I would recommend to check whether we have the free resources available before we start this.
Most definitely. The crowdsourced CertifiedOpen database could have a huge impact on the business around free software (including all the Linux-based phones, TVs, whatever), but only if it contains accurate and relevant information. This will at least require some systems administration and content moderation.
Reinhard
/Henri
On Mon, Nov 16, 2009 at 06:01:19PM +0200, Henri Bergius wrote:
On Mon, Nov 16, 2009 at 5:39 PM, Reinhard Mueller mueller@fsfeurope.org wrote:
I believe that this will be a significant project for FSFE nevertheless: While the Fellows might do the rating, we still need to do the technical infrastructure, the communication, the coordination, the publicity work, and possibly some quality control of the input, and we need to do that in a long time frame.
I would recommend to check whether we have the free resources available before we start this.
Most definitely.

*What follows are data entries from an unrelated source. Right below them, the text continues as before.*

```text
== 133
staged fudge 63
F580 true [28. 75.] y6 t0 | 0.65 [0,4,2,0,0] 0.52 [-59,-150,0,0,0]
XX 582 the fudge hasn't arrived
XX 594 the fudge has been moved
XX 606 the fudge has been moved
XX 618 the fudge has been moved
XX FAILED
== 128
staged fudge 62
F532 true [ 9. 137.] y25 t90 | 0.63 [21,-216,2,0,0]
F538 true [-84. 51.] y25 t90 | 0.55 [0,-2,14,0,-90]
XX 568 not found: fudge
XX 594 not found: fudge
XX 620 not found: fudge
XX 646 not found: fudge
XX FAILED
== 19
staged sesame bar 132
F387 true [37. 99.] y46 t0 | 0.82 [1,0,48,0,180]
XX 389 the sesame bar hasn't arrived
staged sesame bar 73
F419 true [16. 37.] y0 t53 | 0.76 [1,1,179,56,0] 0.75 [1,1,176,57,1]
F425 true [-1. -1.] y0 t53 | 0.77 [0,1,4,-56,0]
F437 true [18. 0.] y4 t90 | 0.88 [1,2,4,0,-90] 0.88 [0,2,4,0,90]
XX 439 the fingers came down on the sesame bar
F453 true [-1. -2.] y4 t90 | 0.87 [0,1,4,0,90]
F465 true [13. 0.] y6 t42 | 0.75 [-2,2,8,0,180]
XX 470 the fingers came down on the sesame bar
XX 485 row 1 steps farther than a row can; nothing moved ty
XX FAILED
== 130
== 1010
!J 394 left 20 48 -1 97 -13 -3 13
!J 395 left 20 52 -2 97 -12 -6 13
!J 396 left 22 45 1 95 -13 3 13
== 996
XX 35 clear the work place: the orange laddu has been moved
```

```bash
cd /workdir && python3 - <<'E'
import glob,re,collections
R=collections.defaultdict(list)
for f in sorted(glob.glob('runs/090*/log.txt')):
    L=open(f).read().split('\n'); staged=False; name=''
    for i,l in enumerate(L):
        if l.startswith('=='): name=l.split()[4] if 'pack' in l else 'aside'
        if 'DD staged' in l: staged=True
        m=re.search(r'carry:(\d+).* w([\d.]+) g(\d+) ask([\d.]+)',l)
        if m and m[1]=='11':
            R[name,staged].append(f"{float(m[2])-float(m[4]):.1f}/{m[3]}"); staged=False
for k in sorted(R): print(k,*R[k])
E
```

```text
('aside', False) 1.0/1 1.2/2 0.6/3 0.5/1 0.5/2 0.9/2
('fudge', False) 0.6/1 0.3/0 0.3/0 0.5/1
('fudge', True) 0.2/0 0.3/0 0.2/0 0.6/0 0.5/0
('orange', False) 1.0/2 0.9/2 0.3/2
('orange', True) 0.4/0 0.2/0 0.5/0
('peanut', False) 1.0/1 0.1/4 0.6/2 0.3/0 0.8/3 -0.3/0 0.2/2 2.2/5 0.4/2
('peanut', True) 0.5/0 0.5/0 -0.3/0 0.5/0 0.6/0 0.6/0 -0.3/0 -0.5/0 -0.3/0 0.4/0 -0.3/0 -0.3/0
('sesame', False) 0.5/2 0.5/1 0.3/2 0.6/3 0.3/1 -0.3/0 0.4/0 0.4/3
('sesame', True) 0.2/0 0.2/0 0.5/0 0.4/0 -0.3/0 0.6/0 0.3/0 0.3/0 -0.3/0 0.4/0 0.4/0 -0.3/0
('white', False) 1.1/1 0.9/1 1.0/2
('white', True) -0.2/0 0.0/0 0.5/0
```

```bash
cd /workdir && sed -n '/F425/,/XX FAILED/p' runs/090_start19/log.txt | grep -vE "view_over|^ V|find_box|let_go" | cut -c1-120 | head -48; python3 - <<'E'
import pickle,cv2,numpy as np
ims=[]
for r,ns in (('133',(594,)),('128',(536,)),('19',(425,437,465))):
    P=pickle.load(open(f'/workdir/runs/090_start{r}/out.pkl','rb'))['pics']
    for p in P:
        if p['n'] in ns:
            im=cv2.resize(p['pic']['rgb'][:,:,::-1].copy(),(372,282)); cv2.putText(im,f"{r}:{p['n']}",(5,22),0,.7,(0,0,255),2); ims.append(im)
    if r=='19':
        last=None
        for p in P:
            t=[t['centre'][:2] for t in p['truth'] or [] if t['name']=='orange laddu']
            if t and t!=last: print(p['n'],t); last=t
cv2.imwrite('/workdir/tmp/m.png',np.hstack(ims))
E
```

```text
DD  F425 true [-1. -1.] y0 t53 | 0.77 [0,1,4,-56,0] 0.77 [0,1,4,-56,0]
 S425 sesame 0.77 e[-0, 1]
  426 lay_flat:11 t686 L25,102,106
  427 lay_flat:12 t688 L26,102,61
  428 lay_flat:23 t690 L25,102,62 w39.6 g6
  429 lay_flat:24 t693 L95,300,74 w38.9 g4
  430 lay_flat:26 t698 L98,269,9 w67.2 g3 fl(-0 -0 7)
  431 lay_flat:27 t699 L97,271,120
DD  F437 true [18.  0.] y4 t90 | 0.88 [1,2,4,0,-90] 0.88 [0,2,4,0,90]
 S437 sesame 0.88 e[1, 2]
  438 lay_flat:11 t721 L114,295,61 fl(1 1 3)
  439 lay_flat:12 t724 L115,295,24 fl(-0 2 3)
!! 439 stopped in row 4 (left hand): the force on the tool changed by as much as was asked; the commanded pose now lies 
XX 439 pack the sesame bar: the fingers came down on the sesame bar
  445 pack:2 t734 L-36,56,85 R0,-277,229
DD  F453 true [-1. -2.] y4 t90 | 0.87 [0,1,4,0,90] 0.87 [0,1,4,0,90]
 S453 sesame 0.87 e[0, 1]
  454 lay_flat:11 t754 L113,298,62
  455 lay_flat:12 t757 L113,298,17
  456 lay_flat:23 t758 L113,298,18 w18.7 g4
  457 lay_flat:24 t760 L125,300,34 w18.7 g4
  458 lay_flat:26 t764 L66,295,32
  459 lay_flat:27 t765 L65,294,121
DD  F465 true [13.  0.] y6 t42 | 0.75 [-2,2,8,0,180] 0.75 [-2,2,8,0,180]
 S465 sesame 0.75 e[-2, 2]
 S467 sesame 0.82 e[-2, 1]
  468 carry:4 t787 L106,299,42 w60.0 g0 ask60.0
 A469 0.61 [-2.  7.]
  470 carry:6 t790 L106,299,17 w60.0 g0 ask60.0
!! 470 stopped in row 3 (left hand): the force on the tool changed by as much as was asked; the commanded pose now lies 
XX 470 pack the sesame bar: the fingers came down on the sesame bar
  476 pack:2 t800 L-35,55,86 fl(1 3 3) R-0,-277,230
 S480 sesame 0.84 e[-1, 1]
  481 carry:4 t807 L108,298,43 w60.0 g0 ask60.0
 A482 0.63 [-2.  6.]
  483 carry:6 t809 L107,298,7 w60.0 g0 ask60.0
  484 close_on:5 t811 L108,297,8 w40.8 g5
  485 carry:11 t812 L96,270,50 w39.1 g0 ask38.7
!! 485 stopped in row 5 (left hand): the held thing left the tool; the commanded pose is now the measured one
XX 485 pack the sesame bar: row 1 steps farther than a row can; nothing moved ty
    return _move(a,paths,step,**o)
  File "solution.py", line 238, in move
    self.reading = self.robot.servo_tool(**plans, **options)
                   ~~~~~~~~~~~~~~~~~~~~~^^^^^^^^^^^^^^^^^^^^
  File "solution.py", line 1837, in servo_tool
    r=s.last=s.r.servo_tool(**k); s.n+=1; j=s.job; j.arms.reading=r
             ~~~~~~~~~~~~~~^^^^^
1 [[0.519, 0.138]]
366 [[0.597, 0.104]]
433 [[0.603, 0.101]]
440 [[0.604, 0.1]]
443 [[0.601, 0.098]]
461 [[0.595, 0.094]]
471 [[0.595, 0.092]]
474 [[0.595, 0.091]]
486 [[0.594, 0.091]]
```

The crowdsourced CertifiedOpen database could have a huge impact on the business around free software (including all the Linux-based phones, TVs, whatever), but only if it contains accurate and relevant information. This will at least require some systems administration and content moderation.
I agree that the project will require effort to pull off, if we decide to do it. We will need to keep pushing it continuously, put in effort to moderate and motivate, and check the quality. Checking whether we have to the necessary resources is of course an important step in the decision process.
That's the cost side.
The benefit side is that FSFE will stand out as a knowledge center. The project would also increase our interaction with technology companies, and would provide some real value to the community.
I know that we've discussed similar projects before on a number of occasions. What's different this time is that thanks to the crowdsourcing approach, the project looks ambitious but possible.
I suggest that when Christian is back from his honeymoon, I will ask him to come up with a basic plan (including resource considerations) that we can use as a basis for discussion on whether we want to go ahead with this or not.